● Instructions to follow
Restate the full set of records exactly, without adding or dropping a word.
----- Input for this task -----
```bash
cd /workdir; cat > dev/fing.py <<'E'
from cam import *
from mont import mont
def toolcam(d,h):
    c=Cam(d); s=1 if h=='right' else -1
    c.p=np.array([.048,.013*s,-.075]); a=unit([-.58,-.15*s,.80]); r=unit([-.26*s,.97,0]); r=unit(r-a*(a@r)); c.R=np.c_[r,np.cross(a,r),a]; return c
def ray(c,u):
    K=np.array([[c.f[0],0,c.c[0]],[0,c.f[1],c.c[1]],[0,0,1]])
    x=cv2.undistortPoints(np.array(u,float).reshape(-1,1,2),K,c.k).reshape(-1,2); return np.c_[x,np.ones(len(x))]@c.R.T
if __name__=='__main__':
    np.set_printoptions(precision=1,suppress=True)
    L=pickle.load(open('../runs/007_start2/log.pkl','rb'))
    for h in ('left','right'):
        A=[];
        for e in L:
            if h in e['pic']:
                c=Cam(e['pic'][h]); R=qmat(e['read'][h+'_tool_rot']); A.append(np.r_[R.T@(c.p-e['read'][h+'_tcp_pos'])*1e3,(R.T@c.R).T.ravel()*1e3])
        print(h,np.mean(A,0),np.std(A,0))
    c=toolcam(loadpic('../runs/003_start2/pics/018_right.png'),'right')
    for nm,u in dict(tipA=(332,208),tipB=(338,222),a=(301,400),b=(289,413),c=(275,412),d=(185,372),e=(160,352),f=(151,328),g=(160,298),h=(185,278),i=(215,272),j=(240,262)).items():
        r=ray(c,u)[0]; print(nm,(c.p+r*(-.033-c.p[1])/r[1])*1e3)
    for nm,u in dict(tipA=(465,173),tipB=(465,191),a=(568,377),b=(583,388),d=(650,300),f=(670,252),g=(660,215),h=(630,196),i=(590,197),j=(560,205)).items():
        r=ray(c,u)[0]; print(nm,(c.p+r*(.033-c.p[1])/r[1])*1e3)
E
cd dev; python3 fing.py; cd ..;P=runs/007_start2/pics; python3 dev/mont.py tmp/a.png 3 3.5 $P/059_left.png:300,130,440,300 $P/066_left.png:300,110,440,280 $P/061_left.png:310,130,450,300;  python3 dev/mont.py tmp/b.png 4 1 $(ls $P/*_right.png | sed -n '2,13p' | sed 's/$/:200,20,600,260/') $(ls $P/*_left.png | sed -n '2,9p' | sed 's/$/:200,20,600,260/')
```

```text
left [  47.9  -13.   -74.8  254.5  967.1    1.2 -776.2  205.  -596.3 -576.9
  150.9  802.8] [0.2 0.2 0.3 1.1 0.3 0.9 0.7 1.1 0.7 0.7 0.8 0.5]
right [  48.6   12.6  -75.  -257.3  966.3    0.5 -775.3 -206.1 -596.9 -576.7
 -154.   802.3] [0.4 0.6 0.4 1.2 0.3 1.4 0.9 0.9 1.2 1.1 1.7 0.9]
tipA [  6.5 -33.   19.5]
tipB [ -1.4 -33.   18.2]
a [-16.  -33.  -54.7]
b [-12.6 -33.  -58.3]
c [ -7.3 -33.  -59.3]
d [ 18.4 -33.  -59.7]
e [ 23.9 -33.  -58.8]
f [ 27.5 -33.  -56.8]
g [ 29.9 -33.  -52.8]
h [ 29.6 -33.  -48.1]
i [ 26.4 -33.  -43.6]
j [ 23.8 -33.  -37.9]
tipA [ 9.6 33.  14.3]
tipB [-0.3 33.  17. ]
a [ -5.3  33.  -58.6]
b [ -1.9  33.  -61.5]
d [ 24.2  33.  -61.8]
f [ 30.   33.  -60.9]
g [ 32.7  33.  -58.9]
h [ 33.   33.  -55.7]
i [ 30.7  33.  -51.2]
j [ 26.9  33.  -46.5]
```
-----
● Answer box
```bash
cd /workdir; cat > dev/fing.py <<'E'
from cam import *
from mont import mont
def toolcam(d,h):
    c=Cam(d); s=1 if h=='right' else -1
    c.p=np.array([.048,.013*s,-.075]); a=unit([-.58,-.15*s,.80]); r=unit([-.26*s,.97,0]); r=unit(r-a*(a@r)); c.R=np.c_[r,np.cross(a,r),a]; return c
def ray(c,u):
    K=np.array([[c.f[0],0,c.c[0]],[0,c.f[1],c.c[1]],[0,0,1]])
    x=cv2.undistortPoints(np.array(u,float).reshape(-1,1,2),K,c.k).reshape(-1,2); return np.c_[x,np.ones(len(x))]@c.R.T
if __name__=='__main__':
    np.set_printoptions(precision=1,suppress=True)
    L=pickle.load(open('../runs/007_start2/log.pkl','rb'))
    for h in ('left','right'):
        A=[];
        for e in L:
            if h in e['pic']:
                c=Cam(e['pic'][h]); R=qmat(e['read'][h+'_tool_rot']); A.append(np.r_[R.T@(c.p-e['read'][h+'_tcp_pos'])*1e3,(R.T@c.R).T.ravel()*1e3])
        print(h,np.mean(A,0),np.std(A,0))
    c=toolcam(loadpic('../runs/003_start2/pics/018_right.png'),'right')
    for nm,u in dict(tipA=(332,208),tipB=(338,222),a=(301,400),b=(289,413),c=(275,412),d=(185,372),e=(160,352),f=(151,328),g=(160,298),h=(185,278),i=(215,272),j=(240,262)).items():
        r=ray(c,u)[0]; print(nm,(c.p+r*(-.033-c.p[1])/r[1])*1e3)
    for nm,u in dict(tipA=(465,173),tipB=(465,191),a=(568,377),b=(583,388),d=(650,300),f=(670,252),g=(660,215),h=(630,196),i=(590,197),j=(560,205)).items():
        r=ray(c,u)[0]; print(nm,(c.p+r*(.033-c.p[1])/r[1])*1e3)
E
cd dev; python3 fing.py; cd ..;P=runs/007_start2/pics; python3 dev/mont.py tmp/a.png 3 3.5 $P/059_left.png:300,130,440,300 $P/066_left.png:300,110,440,280 $P/061_left.png:310,130,450,300;  python3 dev/mont.py tmp/b.png 4 1 $(ls $P/*_right.png | sed -n '2,13p' | sed 's/$/:200,20,600,260/') $(ls $P/*_left.png | sed -n '2,9p' | sed 's/$/:200,20,600,260/')
```

```text
left [  47.9  -13.   -74.8  254.5  967.1    1.2 -776.2  205.  -596.3 -576.9
  150.9  802.8] [0.2 0.2 0.3 1.1 0.3 0.9 0.7 1.1 0.7 0.7 0.8 0.5]
right [  48.6   12.6  -75.  -257.3  966.3    0.5 -775.3 -206.1 -596.9 -576.7
 -154.   802.3] [0.4 0.6 0.4 1.2 0.3 1.4 0.9 0.9 1.2 1.1 1.7 0.9]
tipA [  6.5 -33.   19.5]
tipB [ -1.4 -33.   18.2]
a [-16.  -33.  -54.7]
b [-12.6 -33.  -58.3]
c [ -7.3 -33.  -59.3]
d [ 18.4 -33.  -59.7]
e [ 23.9 -33.  -58.8]
f [ 27.5 -33.  -56.8]
g [ 29.9 -33.  -52.8]
h [ 29.6 -33.  -48.1]
i [ 26.4 -33.  -43.6]
j [ 23.8 -33.  -37.9]
tipA [ 9.6 33.  14.3]
tipB [-0.3 33.  17. ]
a [ -5.3  33.  -58.6]
b [ -1.9  33.  -61.5]
d [ 24.2  33.  -61.8]
f [ 30.   33.  -60.9]
g [ 32.7  33.  -58.9]
h [ 33.   33.  -55.7]
i [ 30.7  33.  -51.2]
j [ 26.9  33.  -46.5]
```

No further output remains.